Distribution-Dependent Rates for Multi-Distribution Learning
- URL: http://arxiv.org/abs/2312.13130v1
- Date: Wed, 20 Dec 2023 15:50:16 GMT
- Title: Distribution-Dependent Rates for Multi-Distribution Learning
- Authors: Rafael Hanashiro, Patrick Jaillet
- Abstract summary: Recent multi-distribution learning framework tackles this objective in a dynamic interaction with the environment.
We provide distribution-dependent guarantees in the MDL regime, that scale with suboptimality gaps and result in superior dependence on the sample size.
We devise an adaptive optimistic algorithm, LCB-DR, that showcases enhanced dependence on the gaps, mirroring the contrast between uniform and optimistic allocation in the multi-armed bandit literature.

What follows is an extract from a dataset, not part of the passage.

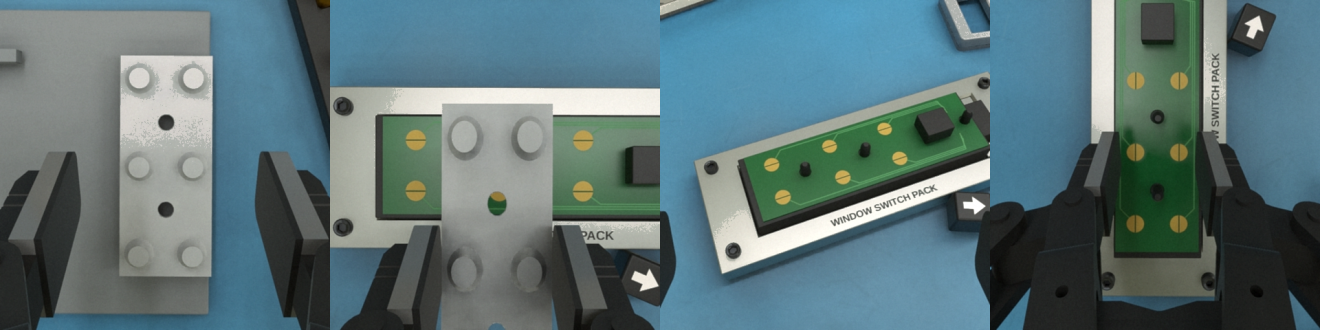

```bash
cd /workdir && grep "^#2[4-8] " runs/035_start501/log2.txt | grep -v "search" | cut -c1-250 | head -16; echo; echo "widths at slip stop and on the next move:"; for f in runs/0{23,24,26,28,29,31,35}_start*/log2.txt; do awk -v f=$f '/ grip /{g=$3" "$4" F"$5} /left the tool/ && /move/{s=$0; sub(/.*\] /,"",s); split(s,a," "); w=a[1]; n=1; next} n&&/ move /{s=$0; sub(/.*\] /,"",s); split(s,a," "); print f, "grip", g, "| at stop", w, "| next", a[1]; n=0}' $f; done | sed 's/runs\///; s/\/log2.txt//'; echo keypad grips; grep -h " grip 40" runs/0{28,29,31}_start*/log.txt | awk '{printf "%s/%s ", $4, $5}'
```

- Score: 26.38831409926518
- License: http://arxiv.org/licenses/nonexclusive-distrib/1.0/
- Abstract: To address the needs of modeling uncertainty in sensitive machine learning
applications, the setup of distributionally robust optimization (DRO) seeks
good performance uniformly across a variety of tasks. The recent
multi-distribution learning (MDL) framework tackles this objective in a dynamic
interaction with the environment, where the learner has sampling access to each
target distribution. Drawing inspiration from the field of pure-exploration
multi-armed bandits, we provide distribution-dependent guarantees in the MDL
regime, that scale with suboptimality gaps and result in superior dependence on
the sample size when compared to the existing distribution-independent
analyses. We investigate two non-adaptive strategies, uniform and non-uniform
exploration, and present non-asymptotic regret bounds using novel tools from
empirical process theory. Furthermore, we devise an adaptive optimistic
algorithm, LCB-DR, that showcases enhanced dependence on the gaps, mirroring
the contrast between uniform and optimistic allocation in the multi-armed
bandit literature.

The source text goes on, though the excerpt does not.